We must be cognizant of the hurdles to be overcome in the drafting of the new law before such legislation comes into effect. We should carefully assess the new rules, including, for instance, whether: (i) the terms Business Restructuring and Subject Claims are appropriately defined; (ii) the rules on protection of dissenting Subject Creditors are well-designed; (iii) the requirements for the approval of the Subject Creditors' meeting and the voting procedure are fairly and orderly structured; and (iv) the demand for accelerated business restructuring or turnaround and the fairness of the new procedure are well-balanced.
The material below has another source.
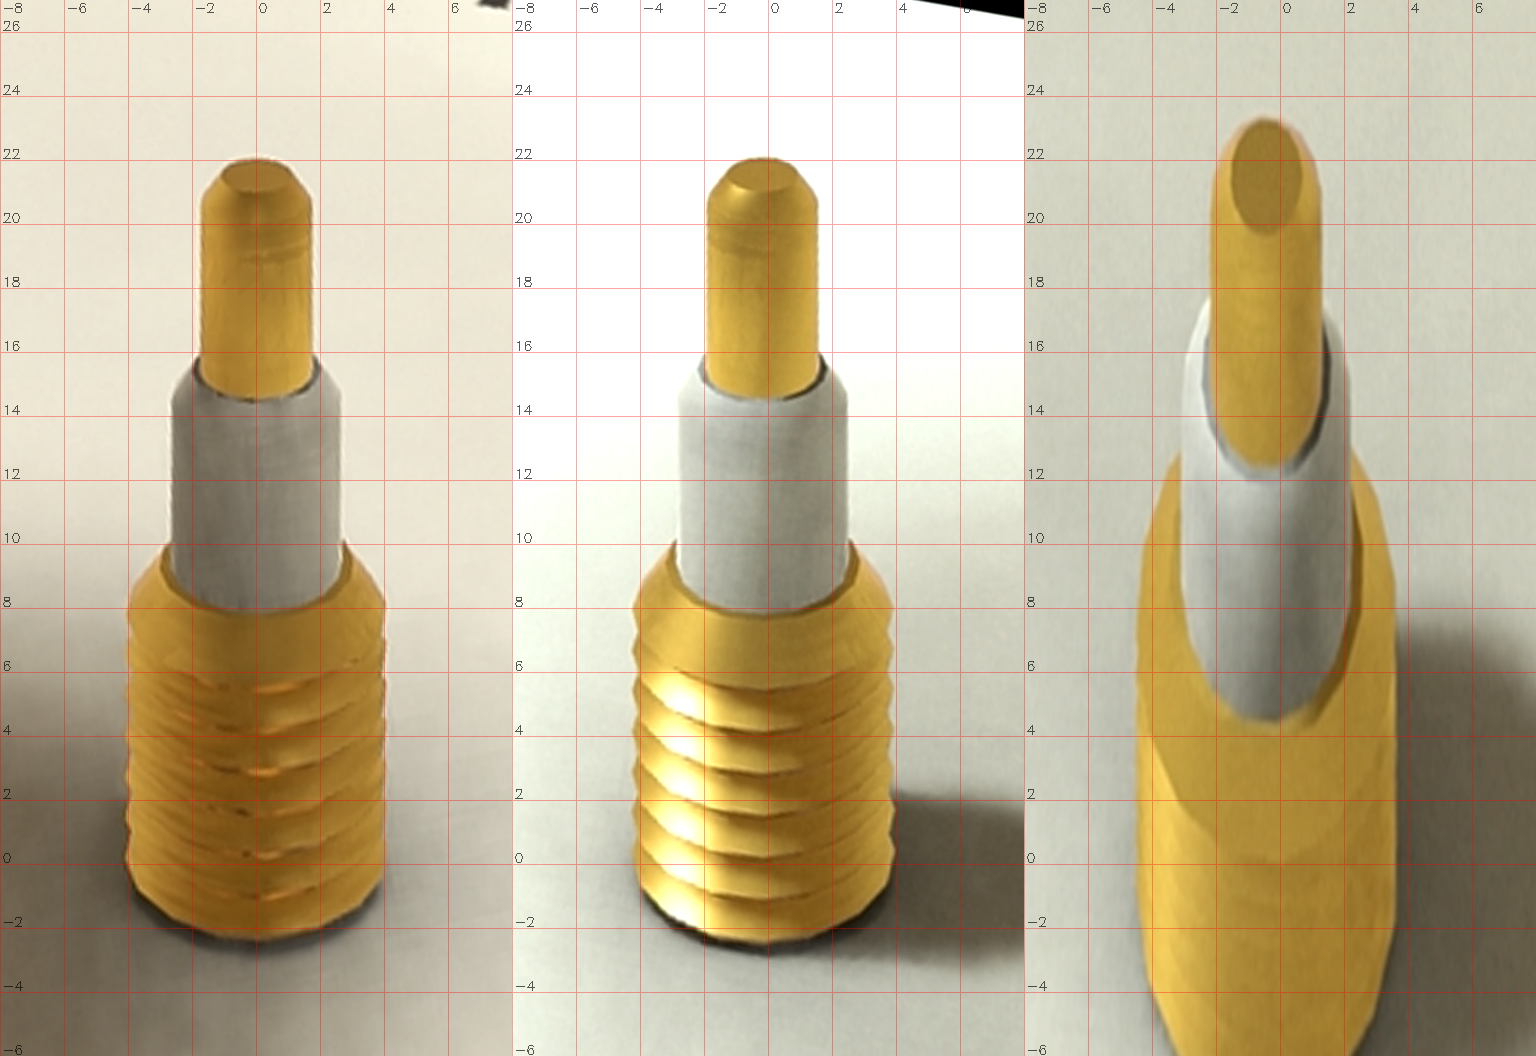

Whilst it is expected that foreign financial creditors will be able join the proceedings, we do not expect Japan to allow foreign debtors to have access to the workouts nor to allow parties to use the English language throughout the proceedings under the new regime. As such, it is unclear as of now whether the new workout process will be a useful tool for cross-border restructurings.

Conclusion

As the new rule is anticipated to have a huge impact on the Japanese corporate restructuring practice, we need to keep a cautious and close watch on the upcoming bill to be submitted to the Diet by the government.

(*) This article is an updated version of the original post by the authors titled "Japan to introduce long-awaited majority voting rule for out-of-court workout", released on 11 October 2022 on the Global Restructuring & Insolvency Blog by Baker McKenzie.